The Son ci parla attraverso tutti i suoi elementi, ognuno dei quali svolge un ruolo fondamentale per la buona riuscita del film. La regia in primis fa un lavoro eccellente, prediligendo primi piani intensi che si alternano a inquadrature ampie che, a braccetto con la scenografia, ci donano un senso di solitudine immensa, giocando con ambienti metropolitani di città caotiche che però cadono nel silenzio riflessivo dei personaggi che le abitano. In questo senso ci viene da dire che anche la fotografia gioca un ruolo importante, senza farsi spazio come protagonista ma riuscendo a mantenere un’atmosfera sospesa, attraverso il susseguirsi di luci e ombre, ad indicare l’incertezza dei personaggi.

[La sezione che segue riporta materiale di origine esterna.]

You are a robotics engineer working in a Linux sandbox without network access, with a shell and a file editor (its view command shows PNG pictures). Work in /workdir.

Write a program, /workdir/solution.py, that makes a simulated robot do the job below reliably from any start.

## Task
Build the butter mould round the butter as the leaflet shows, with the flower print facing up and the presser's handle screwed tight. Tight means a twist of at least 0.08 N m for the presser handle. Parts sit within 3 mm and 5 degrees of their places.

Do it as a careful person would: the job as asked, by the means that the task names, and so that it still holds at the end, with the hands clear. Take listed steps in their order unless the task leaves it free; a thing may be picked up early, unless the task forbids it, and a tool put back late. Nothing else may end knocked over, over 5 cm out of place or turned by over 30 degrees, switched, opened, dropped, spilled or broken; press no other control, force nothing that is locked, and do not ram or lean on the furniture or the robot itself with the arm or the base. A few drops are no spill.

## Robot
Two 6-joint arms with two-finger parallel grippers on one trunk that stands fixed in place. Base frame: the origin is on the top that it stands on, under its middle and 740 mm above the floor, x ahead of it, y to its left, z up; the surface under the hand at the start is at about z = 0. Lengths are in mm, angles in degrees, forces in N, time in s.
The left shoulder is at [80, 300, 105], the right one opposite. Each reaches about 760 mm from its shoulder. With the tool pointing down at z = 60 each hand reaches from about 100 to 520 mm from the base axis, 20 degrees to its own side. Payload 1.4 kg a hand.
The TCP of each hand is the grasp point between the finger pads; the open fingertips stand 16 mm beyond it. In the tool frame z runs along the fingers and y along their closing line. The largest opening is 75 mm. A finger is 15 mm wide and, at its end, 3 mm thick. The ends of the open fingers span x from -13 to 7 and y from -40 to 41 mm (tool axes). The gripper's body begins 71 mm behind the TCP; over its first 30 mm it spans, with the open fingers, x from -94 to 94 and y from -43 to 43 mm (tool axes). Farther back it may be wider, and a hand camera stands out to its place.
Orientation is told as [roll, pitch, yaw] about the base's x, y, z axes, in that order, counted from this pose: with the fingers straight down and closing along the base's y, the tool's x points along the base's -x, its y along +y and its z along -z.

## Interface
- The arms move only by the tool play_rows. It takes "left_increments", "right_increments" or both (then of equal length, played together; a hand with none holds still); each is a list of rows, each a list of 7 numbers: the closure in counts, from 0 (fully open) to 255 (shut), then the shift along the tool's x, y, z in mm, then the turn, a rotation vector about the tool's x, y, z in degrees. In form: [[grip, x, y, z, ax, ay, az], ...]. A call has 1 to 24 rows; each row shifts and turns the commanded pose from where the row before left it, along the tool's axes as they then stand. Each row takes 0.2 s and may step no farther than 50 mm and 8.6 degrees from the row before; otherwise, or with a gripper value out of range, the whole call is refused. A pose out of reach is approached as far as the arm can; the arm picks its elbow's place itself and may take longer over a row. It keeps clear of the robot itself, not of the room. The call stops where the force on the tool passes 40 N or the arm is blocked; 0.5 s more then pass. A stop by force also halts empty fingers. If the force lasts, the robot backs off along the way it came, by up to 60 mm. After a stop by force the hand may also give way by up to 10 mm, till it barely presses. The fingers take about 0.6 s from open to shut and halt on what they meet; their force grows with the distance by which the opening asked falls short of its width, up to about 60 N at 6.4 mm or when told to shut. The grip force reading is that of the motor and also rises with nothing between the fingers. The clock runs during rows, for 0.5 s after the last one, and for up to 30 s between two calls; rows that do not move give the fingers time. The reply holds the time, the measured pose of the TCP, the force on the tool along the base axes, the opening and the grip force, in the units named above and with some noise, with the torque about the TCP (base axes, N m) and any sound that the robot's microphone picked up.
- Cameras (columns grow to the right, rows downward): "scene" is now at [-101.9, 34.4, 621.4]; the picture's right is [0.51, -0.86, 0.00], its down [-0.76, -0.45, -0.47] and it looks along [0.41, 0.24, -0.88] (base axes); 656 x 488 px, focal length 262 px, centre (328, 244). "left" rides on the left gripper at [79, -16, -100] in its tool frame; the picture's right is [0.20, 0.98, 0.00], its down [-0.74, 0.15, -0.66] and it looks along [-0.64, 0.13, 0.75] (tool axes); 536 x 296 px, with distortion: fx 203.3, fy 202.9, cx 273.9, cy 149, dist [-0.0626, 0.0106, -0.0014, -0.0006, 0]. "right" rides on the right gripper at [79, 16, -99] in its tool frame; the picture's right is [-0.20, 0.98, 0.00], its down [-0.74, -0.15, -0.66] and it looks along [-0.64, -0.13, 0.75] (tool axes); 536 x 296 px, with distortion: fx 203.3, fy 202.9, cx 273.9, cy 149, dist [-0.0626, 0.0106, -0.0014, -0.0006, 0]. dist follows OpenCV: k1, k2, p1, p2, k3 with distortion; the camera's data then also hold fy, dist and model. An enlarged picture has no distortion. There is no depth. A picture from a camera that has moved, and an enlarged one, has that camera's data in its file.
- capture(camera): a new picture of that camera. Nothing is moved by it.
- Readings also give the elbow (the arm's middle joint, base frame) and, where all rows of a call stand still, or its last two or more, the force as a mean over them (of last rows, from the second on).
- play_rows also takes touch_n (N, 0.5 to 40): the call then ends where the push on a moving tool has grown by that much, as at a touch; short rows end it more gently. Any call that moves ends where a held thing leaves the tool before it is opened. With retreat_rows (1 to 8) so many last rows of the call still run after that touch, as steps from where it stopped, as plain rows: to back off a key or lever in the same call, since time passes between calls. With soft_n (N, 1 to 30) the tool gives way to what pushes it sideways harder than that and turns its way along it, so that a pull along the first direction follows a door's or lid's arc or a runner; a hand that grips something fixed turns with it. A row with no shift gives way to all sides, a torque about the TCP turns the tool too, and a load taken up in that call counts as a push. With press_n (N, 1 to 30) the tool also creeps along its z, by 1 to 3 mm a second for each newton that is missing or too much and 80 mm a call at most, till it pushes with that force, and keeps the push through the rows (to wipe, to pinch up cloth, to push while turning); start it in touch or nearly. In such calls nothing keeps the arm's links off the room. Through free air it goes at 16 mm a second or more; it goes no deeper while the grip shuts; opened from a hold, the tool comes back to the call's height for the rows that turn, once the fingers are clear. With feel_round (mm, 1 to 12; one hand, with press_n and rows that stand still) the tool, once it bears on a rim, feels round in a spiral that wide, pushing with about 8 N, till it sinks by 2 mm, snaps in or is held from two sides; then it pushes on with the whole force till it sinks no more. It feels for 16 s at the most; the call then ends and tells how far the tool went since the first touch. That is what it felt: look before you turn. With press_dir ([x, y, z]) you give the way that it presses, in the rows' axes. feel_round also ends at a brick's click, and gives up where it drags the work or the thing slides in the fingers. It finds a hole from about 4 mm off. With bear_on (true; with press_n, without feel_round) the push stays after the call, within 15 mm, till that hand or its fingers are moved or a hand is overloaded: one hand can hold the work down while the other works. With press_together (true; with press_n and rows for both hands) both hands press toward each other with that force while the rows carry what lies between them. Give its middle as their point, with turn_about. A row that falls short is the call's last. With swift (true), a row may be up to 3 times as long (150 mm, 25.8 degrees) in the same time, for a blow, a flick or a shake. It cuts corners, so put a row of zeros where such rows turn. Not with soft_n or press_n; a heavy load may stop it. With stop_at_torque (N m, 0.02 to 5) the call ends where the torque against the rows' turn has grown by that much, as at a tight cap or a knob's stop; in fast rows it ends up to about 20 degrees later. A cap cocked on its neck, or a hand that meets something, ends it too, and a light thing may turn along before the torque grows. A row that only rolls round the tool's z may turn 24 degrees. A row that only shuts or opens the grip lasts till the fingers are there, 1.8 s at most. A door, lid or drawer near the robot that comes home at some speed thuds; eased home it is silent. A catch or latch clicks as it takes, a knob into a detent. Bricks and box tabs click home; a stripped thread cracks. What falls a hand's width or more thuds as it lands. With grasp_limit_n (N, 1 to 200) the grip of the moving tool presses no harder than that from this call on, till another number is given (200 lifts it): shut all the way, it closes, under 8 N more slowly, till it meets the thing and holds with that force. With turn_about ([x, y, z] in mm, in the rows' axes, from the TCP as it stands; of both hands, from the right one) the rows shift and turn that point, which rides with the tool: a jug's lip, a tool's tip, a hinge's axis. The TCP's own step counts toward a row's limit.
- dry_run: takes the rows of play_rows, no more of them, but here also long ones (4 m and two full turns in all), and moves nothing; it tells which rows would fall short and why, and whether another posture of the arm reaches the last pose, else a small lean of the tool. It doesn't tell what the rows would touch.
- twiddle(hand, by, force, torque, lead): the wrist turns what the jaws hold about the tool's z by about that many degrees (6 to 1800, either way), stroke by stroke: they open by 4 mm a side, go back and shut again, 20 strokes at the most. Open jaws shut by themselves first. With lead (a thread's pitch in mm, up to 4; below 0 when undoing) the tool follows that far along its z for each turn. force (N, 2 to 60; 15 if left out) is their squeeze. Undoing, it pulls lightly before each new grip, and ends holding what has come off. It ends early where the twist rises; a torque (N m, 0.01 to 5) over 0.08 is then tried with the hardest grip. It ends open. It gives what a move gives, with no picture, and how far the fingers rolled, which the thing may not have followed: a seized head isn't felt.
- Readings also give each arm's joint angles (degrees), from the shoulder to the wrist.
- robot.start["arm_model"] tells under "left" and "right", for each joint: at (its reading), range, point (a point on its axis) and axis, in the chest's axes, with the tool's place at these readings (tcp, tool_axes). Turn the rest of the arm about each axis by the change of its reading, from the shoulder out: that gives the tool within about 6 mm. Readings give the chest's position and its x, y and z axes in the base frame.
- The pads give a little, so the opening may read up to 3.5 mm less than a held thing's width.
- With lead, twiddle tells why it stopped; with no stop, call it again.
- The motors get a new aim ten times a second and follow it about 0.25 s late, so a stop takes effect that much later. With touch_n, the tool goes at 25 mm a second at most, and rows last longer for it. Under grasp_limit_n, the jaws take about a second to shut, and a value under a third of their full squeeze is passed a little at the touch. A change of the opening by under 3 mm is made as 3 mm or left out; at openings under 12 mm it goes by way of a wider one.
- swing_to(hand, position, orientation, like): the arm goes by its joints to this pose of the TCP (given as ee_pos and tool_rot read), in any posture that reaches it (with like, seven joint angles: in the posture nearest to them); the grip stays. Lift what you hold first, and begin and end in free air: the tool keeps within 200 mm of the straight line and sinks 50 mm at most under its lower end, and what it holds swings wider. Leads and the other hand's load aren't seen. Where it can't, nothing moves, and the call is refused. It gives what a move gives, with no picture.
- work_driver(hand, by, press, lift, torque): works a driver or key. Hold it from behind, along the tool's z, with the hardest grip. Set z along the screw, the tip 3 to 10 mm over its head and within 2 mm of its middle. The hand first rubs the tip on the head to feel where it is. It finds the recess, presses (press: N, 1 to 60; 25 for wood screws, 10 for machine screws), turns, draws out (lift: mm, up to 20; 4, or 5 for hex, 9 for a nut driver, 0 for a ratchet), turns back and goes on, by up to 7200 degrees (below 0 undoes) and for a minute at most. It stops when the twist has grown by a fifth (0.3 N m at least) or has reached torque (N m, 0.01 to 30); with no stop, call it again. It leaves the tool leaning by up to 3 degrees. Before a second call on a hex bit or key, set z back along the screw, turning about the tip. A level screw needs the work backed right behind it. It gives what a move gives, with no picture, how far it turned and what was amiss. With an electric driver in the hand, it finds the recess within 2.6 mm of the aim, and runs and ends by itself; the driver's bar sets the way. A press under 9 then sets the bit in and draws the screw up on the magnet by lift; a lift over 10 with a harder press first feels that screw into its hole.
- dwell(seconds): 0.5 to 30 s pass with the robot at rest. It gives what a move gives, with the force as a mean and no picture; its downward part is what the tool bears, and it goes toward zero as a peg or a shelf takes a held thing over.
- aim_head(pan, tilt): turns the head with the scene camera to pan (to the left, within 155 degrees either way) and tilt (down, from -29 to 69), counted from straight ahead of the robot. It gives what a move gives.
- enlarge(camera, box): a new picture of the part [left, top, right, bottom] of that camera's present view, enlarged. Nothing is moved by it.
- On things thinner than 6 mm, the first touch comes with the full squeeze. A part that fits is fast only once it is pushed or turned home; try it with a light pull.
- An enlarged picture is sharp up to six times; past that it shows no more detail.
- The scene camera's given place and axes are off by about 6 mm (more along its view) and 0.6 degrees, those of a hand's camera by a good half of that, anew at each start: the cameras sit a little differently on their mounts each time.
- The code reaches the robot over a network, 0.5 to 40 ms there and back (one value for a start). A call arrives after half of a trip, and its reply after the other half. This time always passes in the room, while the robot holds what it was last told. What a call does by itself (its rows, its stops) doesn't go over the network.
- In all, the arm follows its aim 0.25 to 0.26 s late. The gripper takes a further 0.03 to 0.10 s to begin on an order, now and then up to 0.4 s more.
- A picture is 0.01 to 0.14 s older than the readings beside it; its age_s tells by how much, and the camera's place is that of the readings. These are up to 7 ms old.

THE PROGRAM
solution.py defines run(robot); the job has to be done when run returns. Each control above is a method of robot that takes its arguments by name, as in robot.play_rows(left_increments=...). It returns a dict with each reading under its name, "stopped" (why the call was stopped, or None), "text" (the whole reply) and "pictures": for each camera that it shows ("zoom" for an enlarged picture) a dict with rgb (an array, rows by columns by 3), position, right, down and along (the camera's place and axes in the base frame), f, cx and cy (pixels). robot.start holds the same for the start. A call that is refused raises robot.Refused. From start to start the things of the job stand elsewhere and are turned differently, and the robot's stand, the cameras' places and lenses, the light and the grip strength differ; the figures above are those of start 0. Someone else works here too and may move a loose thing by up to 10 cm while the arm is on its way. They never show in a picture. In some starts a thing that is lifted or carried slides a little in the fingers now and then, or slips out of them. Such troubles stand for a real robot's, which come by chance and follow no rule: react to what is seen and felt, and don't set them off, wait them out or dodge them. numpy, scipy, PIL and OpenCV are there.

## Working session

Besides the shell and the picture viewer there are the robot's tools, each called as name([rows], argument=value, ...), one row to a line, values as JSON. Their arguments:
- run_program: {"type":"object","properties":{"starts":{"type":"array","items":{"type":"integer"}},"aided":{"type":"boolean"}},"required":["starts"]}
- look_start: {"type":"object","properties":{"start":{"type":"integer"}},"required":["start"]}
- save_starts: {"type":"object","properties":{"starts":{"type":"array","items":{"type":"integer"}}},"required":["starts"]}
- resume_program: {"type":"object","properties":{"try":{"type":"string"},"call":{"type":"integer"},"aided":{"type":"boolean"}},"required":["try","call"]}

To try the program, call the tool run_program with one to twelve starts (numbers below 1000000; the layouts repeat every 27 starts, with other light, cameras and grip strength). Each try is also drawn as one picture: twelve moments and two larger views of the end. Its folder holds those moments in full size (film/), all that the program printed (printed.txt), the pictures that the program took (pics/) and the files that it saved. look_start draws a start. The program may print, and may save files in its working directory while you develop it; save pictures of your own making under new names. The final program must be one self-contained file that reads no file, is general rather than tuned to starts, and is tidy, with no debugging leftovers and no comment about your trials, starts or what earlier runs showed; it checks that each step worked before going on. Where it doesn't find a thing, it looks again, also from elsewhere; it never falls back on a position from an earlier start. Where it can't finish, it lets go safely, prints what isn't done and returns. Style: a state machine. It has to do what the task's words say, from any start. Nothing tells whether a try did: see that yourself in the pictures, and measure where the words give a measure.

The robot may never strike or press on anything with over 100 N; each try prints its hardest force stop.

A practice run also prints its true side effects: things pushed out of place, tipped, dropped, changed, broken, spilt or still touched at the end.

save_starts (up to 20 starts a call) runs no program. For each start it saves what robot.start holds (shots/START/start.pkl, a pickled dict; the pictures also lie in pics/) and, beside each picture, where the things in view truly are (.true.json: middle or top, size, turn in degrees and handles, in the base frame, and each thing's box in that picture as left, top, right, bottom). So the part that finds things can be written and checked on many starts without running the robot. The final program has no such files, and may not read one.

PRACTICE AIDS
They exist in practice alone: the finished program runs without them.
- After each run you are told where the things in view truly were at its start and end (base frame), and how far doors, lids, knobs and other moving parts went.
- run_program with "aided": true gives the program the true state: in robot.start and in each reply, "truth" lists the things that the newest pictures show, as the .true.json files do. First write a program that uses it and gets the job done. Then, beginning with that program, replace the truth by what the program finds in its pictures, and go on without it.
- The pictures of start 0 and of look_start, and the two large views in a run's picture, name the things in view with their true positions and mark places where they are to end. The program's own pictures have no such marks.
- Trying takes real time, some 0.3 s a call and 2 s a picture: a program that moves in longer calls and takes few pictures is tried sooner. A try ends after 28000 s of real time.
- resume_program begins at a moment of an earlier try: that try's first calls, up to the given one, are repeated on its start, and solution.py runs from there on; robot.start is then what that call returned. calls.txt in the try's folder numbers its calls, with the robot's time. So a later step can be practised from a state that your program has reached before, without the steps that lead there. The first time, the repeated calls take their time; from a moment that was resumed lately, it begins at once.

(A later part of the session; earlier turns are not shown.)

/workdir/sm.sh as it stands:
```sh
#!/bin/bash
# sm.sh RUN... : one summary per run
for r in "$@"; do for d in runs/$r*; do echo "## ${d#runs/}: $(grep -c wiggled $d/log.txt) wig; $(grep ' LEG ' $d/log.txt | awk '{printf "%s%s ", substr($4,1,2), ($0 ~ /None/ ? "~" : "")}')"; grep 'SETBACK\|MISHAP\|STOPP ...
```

The Son è un film forte, crudo e solido, che riesce a catturare il pubblico che inevitabilmente si ritrova nelle scarpe di almeno uno dei personaggi, sia da figlio che da padre. Il dramma del non sentirsi capiti che affligge la maggior parte degli adolescenti già di per sé complicato, con l’aggiunta del senso di abbandono dato dal divorzio dei genitori, possono portare a conseguenze pesanti la già fragile mente di un ragazzo. Attraverso la scrittura delicata e intima, che gioca soprattutto sul desiderio di amore in contrasto con l’incapacità di comunicare, assistiamo a come a volte l’amore non basta ad affrontare l’infelicità che la vita porta nei momenti in cui ci si sente persi, senza una meta. Il rischio è proprio quello di essere abbagliati dall’amore, dall’affetto, che a volte può condurre a risultati negativi nelle relazioni che ci circondano. The Son è anche una riflessione sull’inevitabilità del ripetere gli stessi errori, di come ognuno di noi sia diverso nell’affrontare determinate situazioni e della difficoltà del cambiamento.
I rimpianti di una vita dedicata alla propria felicità e del fallimento nelle relazioni che ci stanno più a cuore e la frustrazione dell’impotenza di fronte a comportamenti inesplicabili fanno da guida per questa cruda ma onesta pellicola che ci schiaffeggia, manipolandoci come fossimo marionette.
The Son non è sicuramente un film facile da interpretare, nella scrittura sono presenti momenti così intimamente delicati che una piccola esagerazione potrebbe far crollare un intero sistema. Hugh Jackman, che interpreta il padre Peter, dimostra di essere in grado di ricoprire non solo ruoli ruvidi e che trasudano stereotipi, ma anche di sapersi trasformare, in modo sorprendentemente affascinante, in un personaggio dalle mille sfaccettature, dall’uomo deciso e pieno di sé ad uno fragile ed emotivo, disperato, senza esitare e trattenendo un’incredibile veridicità.
In generale, The Son è svolto in modo efficiente, riesce a non cadere nella trappola del film drammatico strappalacrime, toccando tematiche assolutamente contemporanee riuscendo a mantenere un carattere crudo e allo stesso tempo delicatamente struggente. Mentre elaboriamo questa pellicola, speriamo che Florian torni presto con l’ultimo capitolo della trilogia.